パーティーでロタン教授に紹介された少女が恐る恐るといった感じで私を見つめてきた。

「えっと……マリオンだったわね? オーギュスト村の」

「お、覚えていてくださったんですか!」

そりゃ覚えてるわ。学園から卒業したらスカウトしようと思ってるのに。魔力のある人間は大事。

「あの、村のみんなに領主様の娘様が襲われたって話をしたら今度、お見舞いにワインを送りたいって……受け取ってもらえますか?」

「あら、嬉しいわ!」

主にお父様の治世が認められているのが嬉しい。

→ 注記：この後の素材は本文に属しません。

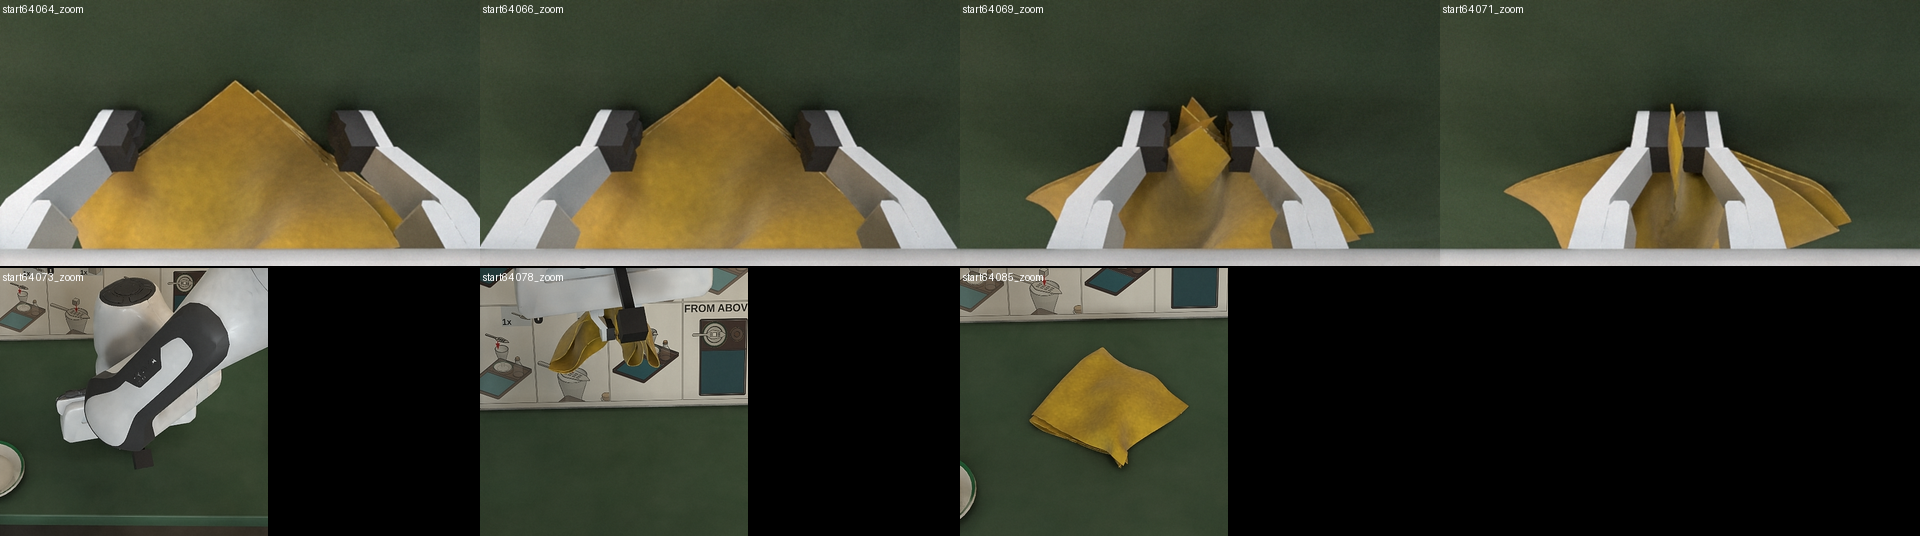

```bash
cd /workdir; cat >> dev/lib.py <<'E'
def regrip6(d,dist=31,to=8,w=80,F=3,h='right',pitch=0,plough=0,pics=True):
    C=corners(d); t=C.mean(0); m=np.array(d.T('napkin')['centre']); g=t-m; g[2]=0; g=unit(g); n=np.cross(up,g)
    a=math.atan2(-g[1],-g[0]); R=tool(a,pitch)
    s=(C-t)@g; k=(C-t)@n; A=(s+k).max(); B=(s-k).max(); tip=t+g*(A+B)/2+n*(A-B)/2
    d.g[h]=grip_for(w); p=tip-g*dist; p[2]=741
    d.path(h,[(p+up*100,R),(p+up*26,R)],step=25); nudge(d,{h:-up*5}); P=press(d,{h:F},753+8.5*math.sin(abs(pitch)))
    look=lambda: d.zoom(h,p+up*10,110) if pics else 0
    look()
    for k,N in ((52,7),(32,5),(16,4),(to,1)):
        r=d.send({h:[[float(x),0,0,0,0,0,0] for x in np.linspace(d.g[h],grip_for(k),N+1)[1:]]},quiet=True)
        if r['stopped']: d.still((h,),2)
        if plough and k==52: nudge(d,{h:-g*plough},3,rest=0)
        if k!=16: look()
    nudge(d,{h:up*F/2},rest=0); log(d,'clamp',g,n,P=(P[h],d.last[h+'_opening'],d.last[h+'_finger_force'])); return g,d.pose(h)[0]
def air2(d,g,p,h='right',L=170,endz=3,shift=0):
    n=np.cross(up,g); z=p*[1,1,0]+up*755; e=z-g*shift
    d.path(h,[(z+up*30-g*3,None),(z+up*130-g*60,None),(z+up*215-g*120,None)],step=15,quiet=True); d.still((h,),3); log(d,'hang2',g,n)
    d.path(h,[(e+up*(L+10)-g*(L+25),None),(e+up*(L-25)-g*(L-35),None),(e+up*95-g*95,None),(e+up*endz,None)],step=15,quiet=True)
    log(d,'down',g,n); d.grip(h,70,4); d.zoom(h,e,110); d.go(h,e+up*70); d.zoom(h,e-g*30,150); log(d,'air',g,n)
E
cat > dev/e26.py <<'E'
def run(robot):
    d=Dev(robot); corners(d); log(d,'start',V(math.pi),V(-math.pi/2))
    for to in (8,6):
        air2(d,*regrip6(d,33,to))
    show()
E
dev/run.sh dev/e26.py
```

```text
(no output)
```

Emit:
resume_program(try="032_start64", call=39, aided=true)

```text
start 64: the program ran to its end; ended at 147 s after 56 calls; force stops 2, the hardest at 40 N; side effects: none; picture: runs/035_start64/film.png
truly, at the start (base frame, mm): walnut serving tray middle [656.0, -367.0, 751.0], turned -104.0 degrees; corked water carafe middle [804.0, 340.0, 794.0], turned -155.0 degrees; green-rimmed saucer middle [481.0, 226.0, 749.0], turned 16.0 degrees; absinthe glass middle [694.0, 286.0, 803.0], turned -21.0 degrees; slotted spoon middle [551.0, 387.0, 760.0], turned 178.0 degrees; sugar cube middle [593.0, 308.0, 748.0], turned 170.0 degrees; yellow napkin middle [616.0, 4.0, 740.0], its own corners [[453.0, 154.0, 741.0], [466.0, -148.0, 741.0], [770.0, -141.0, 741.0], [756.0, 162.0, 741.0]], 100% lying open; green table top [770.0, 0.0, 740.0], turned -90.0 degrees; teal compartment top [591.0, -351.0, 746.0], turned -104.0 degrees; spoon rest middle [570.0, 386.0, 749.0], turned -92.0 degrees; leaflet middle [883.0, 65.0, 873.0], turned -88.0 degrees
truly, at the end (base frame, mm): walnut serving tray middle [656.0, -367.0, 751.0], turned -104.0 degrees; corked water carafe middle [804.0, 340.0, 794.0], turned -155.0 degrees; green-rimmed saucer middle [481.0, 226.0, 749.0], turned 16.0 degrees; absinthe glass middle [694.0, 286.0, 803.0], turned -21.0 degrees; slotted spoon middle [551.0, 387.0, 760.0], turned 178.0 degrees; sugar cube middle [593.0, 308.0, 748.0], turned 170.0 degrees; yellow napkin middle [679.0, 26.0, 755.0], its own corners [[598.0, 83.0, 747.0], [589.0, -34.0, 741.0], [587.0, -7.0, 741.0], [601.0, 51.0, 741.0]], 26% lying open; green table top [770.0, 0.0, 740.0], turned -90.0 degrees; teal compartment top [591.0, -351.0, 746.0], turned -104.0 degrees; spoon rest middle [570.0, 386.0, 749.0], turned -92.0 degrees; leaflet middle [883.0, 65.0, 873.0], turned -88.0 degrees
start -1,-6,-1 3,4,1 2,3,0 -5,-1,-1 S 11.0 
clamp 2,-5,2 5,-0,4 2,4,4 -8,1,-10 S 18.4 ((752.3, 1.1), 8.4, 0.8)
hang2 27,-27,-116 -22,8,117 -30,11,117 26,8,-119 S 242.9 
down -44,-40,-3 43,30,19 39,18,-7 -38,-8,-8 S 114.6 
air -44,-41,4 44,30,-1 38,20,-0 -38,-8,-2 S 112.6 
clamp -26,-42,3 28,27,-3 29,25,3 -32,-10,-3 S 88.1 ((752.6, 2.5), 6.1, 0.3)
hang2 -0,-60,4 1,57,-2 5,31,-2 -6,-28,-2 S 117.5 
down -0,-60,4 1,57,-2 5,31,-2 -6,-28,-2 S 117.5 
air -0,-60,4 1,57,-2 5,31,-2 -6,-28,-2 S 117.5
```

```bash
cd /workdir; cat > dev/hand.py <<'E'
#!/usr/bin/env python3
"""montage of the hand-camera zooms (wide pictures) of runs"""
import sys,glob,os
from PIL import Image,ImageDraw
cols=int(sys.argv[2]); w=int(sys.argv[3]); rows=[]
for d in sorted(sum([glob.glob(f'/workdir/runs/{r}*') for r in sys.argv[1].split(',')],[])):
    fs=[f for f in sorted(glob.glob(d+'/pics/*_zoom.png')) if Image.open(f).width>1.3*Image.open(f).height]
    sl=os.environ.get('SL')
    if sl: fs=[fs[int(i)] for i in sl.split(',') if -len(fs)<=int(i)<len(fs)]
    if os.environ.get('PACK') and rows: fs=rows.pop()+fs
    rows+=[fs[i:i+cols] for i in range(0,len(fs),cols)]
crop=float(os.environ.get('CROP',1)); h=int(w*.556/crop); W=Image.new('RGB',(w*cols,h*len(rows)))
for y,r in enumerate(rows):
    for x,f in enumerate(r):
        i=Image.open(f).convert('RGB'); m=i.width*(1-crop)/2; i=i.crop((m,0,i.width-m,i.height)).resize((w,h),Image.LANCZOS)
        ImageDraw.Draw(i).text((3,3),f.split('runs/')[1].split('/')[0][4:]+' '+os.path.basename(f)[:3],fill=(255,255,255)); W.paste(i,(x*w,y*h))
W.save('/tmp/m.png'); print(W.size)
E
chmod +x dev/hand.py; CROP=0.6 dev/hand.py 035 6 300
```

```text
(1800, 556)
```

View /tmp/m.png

だからお父様のついでに私にもよくしてくれるんだし。お父様が認められるのは純粋に嬉しい。

あとうちの呑兵衛どもは普通に喜ぶと思う。私がもらうもんだぞ……


「と、いうわけでね。まだこのクラスの級長が決まっていないの」

どういうわけだ……

やっと落ち着いたエルザと美少女に囲まれて、エルザが口を開いた。マリオンや他の級友はちょっと離れたところから話を伺っている。

「私が立候補してもよかったけど、やっぱり学園創設に貢献したあなたが級長になるべきだって思うの」

少し考える。

んー……いやぁ、無理だなぁ。

「そこまで評価してもらえるのは嬉しいけど、今、微力ながらペドレッティ家のお仕事も手伝っているから級長ができるような時間が足りないわ。むしろさっきのを見ててエルザ様が級長にふさわしいと思うわよ」

なんだかんだで牽引力は大事。それに美少女が床に倒れたときに助け起こしてたしね……自分でやったことではあったけど。本来は優しい子なんだと思う。


「えー? えへへー」

エルザは嬉しそうに笑った。可愛いかよ。

この話の舞台になっているのはイタリアによく似た地形の架空の地域です。

男性登場人物のほとんどにはモデルとなっている人物がおり、「そのモデルとなっている人物の所属している、または所属していたチーム」の本拠地が、その登場人物の勢力範囲となります。


モデルとなっているのはあくまで外見と地域だけであり、その人物の能力や適正、チームの規模や本拠地の規模などはまったく関係ないものとします。